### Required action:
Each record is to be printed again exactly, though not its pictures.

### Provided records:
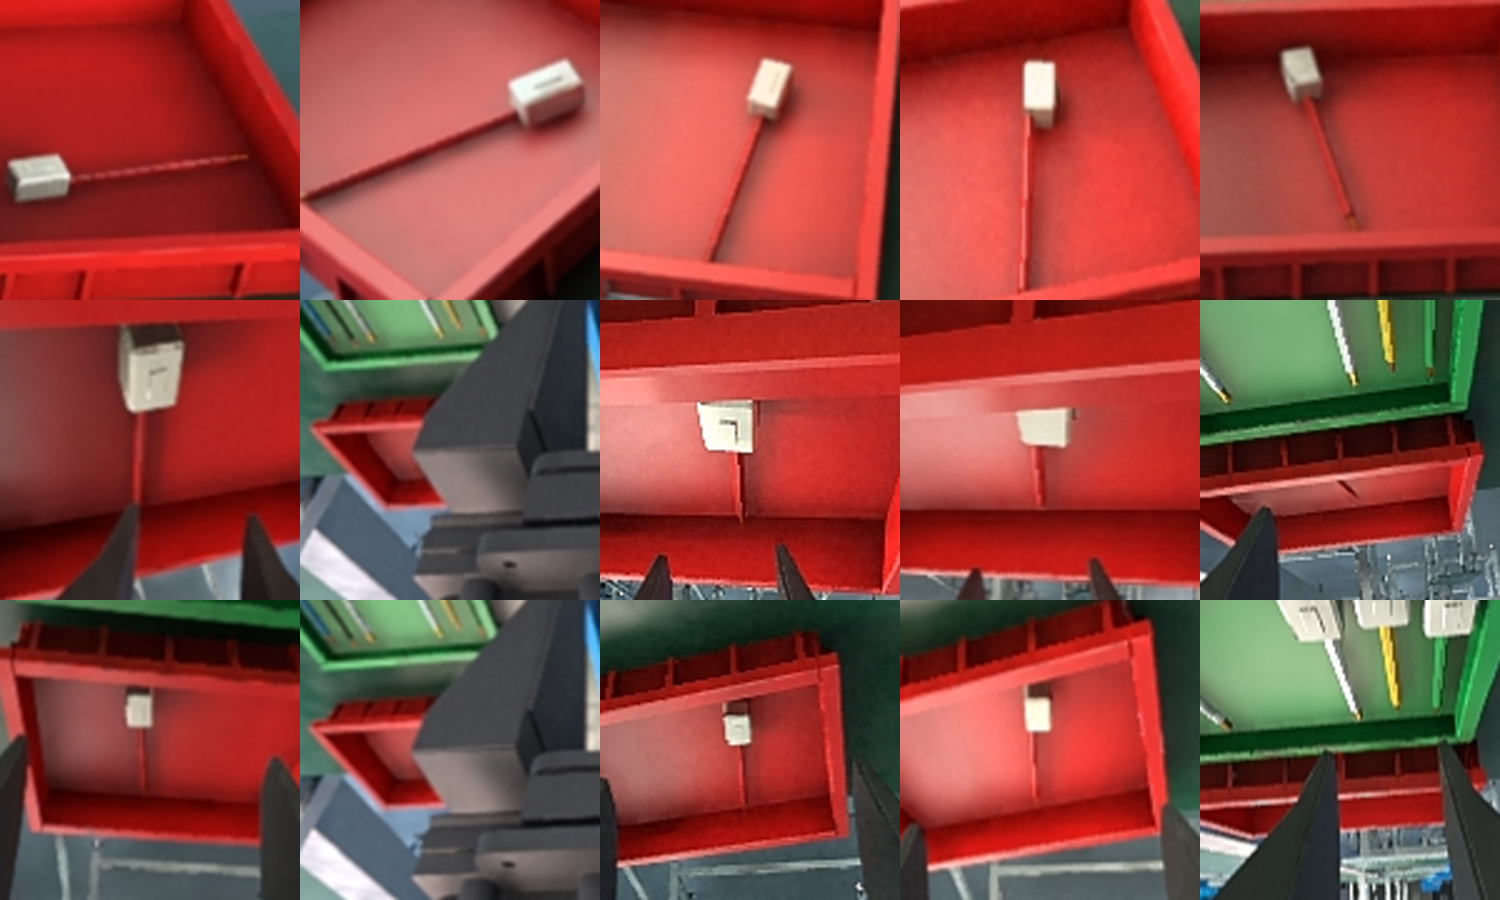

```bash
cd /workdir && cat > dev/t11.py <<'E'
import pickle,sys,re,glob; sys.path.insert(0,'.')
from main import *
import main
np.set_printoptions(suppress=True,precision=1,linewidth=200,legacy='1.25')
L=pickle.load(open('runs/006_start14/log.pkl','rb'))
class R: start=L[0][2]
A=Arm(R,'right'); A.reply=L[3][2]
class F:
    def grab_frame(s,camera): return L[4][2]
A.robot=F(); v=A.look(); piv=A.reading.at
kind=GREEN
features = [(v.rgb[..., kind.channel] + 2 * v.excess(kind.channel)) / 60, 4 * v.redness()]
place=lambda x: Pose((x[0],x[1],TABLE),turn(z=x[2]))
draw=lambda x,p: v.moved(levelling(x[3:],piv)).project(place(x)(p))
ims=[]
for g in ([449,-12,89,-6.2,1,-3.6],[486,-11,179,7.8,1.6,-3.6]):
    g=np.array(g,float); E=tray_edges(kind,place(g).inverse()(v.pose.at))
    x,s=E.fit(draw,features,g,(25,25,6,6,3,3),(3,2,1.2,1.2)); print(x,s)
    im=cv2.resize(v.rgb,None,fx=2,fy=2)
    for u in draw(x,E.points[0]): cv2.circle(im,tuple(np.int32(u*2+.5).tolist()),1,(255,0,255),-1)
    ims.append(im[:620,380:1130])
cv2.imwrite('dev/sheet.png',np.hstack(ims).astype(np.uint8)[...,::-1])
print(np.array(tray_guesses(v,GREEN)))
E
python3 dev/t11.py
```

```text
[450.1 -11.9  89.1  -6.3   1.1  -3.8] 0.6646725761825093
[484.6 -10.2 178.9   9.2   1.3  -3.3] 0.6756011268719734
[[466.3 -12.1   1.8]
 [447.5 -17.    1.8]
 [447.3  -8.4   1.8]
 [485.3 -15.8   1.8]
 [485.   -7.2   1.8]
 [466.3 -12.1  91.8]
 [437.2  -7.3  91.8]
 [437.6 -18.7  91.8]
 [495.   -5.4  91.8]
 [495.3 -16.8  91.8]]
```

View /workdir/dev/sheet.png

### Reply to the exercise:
```bash
cd /workdir && cat > dev/t11.py <<'E'
import pickle,sys,re,glob; sys.path.insert(0,'.')
from main import *
import main
np.set_printoptions(suppress=True,precision=1,linewidth=200,legacy='1.25')
L=pickle.load(open('runs/006_start14/log.pkl','rb'))
class R: start=L[0][2]
A=Arm(R,'right'); A.reply=L[3][2]
class F:
    def grab_frame(s,camera): return L[4][2]
A.robot=F(); v=A.look(); piv=A.reading.at
kind=GREEN
features = [(v.rgb[..., kind.channel] + 2 * v.excess(kind.channel)) / 60, 4 * v.redness()]
place=lambda x: Pose((x[0],x[1],TABLE),turn(z=x[2]))
draw=lambda x,p: v.moved(levelling(x[3:],piv)).project(place(x)(p))
ims=[]
for g in ([449,-12,89,-6.2,1,-3.6],[486,-11,179,7.8,1.6,-3.6]):
    g=np.array(g,float); E=tray_edges(kind,place(g).inverse()(v.pose.at))
    x,s=E.fit(draw,features,g,(25,25,6,6,3,3),(3,2,1.2,1.2)); print(x,s)
    im=cv2.resize(v.rgb,None,fx=2,fy=2)
    for u in draw(x,E.points[0]): cv2.circle(im,tuple(np.int32(u*2+.5).tolist()),1,(255,0,255),-1)
    ims.append(im[:620,380:1130])
cv2.imwrite('dev/sheet.png',np.hstack(ims).astype(np.uint8)[...,::-1])
print(np.array(tray_guesses(v,GREEN)))
E
python3 dev/t11.py
```

```text
[450.1 -11.9  89.1  -6.3   1.1  -3.8] 0.6646725761825093
[484.6 -10.2 178.9   9.2   1.3  -3.3] 0.6756011268719734
[[466.3 -12.1   1.8]
 [447.5 -17.    1.8]
 [447.3  -8.4   1.8]
 [485.3 -15.8   1.8]
 [485.   -7.2   1.8]
 [466.3 -12.1  91.8]
 [437.2  -7.3  91.8]
 [437.6 -18.7  91.8]
 [495.   -5.4  91.8]
 [495.3 -16.8  91.8]]
```

View /workdir/dev/sheet.png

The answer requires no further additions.